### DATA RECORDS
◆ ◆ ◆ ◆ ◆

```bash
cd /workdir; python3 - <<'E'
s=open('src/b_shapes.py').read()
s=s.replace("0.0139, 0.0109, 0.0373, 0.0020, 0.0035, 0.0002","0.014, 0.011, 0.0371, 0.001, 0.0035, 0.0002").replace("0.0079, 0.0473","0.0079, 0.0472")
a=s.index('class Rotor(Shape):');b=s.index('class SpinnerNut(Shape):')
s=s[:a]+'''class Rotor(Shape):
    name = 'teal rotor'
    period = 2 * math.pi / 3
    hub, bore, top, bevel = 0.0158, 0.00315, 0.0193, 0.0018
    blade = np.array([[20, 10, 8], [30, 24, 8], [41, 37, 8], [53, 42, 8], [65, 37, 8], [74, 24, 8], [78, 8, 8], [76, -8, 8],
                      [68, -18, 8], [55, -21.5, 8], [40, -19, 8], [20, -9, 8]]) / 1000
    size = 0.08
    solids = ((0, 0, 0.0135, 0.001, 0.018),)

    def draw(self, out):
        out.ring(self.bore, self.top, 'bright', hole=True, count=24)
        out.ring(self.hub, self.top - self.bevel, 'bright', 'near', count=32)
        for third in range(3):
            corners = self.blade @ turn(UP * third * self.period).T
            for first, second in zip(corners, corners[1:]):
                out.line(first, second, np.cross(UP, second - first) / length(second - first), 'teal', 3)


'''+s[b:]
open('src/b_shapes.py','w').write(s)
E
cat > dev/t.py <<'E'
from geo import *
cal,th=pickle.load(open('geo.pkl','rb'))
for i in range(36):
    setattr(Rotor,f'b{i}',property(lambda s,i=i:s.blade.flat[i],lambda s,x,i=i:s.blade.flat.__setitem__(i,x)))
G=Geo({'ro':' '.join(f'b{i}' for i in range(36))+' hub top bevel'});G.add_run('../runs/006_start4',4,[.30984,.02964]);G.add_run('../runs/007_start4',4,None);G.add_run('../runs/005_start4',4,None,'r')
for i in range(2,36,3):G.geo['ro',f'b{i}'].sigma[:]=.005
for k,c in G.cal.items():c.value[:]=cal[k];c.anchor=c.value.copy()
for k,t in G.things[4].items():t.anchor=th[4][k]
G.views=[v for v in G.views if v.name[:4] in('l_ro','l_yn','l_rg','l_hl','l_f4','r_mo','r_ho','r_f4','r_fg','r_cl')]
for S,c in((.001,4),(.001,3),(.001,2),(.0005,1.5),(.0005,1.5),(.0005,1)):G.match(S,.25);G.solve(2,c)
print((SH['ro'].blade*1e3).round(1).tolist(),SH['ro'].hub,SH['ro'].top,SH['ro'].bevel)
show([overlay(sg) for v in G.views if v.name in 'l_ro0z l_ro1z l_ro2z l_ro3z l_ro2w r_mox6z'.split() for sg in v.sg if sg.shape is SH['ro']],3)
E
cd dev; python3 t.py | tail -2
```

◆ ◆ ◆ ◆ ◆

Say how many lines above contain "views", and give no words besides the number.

2